PBS ‘History Detectives’ Goes Paranormal
I still happen to think it’s deplorable and even morally wrong for the entertainment industry to pander to unfounded fears and superstitions of undereducated people who, for lack of better grounding in history and the sciences, actually believe in ghosts, monsters, and extraterrestial aliens infiltrating Earth.
This stuff is coming to PBS, but it’s straight out of the History Channel mindset:
As early as the 1870s, Edison and other scientific minds explored psychic phenomena like mediums. They believed every living being was made of atoms that could “remember” past lives.
Did Edison make a machine to unlock the secrets of the dead? The wax cylinders could hold the answer. History Detectives travels to the Thomas Edison Center at Menlo Park in New Jersey to find out.
The key concept here is the framing of the question “Did Edison make a machine to unlock the secrets of the dead?”
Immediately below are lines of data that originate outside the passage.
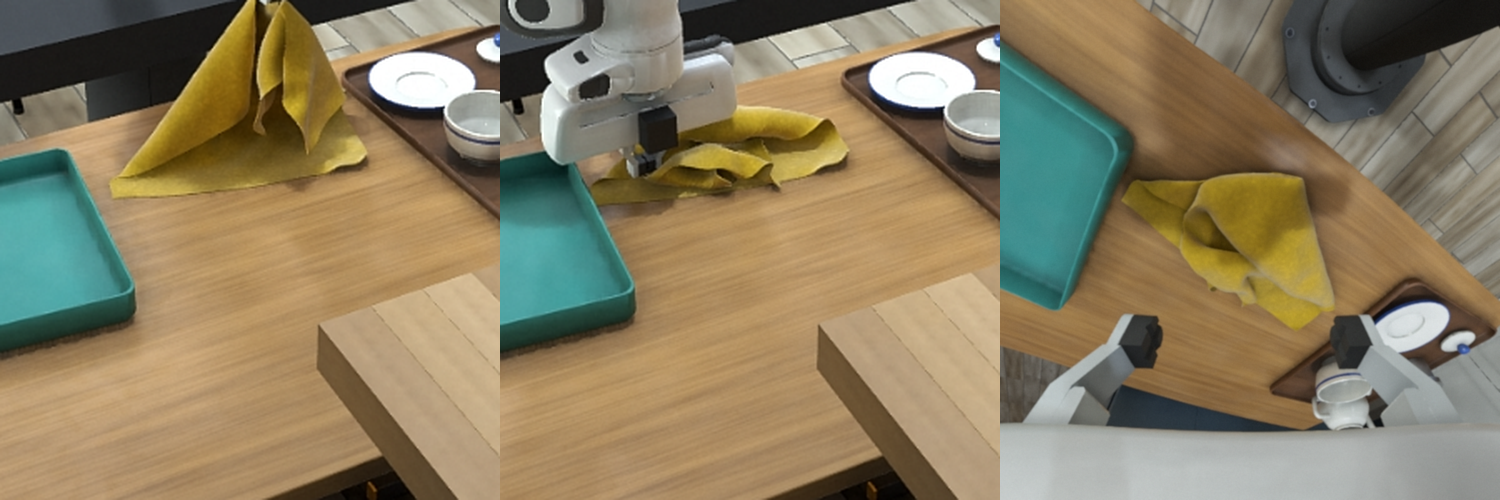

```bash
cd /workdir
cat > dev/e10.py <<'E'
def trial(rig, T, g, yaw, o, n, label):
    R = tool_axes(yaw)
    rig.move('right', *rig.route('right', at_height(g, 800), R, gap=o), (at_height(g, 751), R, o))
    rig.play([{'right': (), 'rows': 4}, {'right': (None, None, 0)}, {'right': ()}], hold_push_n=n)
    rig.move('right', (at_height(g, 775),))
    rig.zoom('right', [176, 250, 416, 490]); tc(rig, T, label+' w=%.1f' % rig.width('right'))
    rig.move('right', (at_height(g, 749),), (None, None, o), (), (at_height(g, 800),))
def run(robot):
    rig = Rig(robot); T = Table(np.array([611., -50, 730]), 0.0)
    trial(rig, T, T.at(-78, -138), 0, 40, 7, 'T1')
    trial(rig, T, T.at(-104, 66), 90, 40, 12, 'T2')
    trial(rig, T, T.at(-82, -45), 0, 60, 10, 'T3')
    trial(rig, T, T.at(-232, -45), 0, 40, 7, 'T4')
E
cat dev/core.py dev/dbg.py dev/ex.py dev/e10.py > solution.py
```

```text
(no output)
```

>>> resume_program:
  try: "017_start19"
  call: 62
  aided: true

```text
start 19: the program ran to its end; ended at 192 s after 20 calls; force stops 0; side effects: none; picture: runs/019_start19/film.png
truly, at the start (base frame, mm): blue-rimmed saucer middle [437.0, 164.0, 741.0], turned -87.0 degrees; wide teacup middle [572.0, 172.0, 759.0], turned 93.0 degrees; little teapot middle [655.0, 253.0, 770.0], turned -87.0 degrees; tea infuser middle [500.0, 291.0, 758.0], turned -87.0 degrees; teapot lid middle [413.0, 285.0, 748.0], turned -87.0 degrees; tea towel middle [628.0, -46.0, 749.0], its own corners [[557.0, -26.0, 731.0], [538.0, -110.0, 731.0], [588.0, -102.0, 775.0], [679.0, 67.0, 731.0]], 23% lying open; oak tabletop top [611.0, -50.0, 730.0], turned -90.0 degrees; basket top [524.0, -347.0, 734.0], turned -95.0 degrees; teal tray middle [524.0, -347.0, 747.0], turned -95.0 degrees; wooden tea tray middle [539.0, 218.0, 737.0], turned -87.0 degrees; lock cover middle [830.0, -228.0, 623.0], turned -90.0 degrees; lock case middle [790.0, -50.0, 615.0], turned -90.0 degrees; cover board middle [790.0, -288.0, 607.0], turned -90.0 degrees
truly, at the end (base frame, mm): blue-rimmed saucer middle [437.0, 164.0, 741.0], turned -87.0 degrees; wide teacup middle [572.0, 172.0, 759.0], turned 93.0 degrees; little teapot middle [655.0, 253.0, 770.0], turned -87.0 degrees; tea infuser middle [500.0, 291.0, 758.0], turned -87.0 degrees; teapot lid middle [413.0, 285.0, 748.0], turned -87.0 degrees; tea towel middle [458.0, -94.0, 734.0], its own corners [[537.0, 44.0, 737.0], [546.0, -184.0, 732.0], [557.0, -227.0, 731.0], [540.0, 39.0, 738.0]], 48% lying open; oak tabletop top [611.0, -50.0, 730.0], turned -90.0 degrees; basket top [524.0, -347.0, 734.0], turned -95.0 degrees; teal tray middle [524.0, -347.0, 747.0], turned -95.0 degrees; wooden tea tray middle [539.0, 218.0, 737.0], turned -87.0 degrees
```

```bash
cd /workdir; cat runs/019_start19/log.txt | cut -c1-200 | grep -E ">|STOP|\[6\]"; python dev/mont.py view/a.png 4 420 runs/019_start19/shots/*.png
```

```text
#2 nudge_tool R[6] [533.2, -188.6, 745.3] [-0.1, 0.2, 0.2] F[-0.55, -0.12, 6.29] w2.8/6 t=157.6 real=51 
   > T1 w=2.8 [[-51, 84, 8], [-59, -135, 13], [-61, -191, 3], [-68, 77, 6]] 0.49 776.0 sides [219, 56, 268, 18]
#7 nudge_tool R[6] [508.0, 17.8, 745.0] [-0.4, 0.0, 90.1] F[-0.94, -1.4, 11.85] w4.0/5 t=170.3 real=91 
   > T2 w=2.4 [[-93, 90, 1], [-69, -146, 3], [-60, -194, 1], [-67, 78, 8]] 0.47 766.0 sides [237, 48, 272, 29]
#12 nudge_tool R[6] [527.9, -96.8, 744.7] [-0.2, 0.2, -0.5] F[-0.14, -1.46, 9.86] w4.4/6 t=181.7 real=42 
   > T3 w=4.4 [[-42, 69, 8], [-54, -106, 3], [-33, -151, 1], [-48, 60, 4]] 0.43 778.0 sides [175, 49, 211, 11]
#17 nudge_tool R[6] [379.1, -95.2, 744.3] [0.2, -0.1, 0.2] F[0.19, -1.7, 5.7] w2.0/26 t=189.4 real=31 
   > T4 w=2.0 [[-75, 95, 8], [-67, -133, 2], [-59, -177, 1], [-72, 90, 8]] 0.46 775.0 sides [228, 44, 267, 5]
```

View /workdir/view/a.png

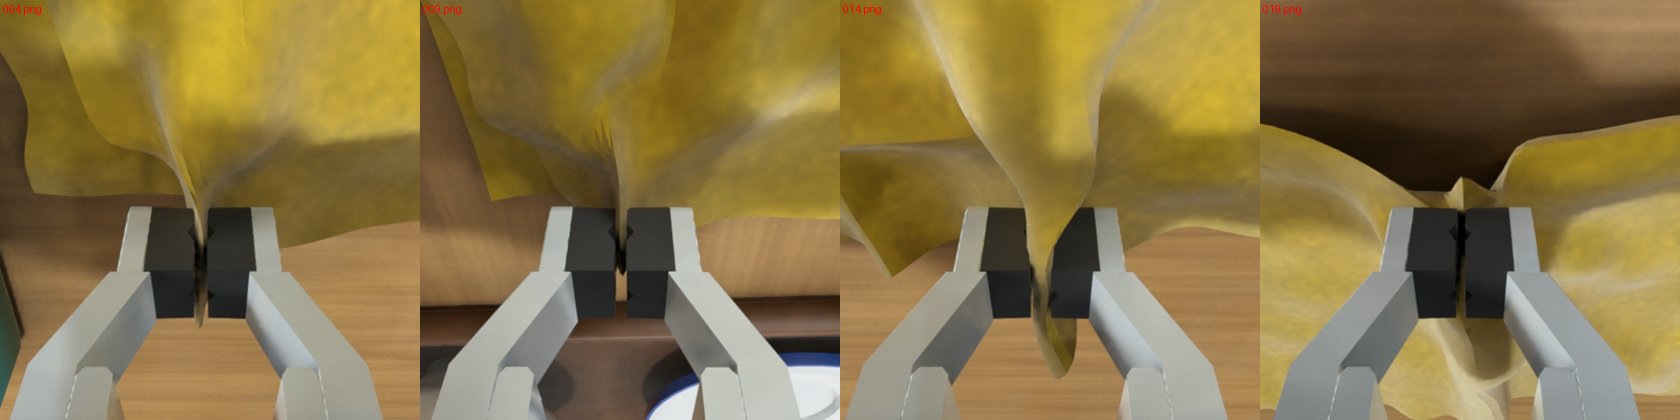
It’s a matter of historical fact that Edison and many of his contemporaries were involved in “paranormal” research. A Google search on ‘Thomas Edison paranormal’ is instructive if you want to take a quick look.
But when a supposedly reputable 21st-century broadcaster asks the carney barker’s question “did Edison raise the dead?”, intelligent people don’t have to click the link and watch the video to find out, because we know a priori he couldn’t have, and therefore didn’t. The real question becomes: if the question isn’t aimed at the intelligent, who is it aimed at?
Discovery channel still hosts the “A Haunting” show, about people who move into … haunted houses.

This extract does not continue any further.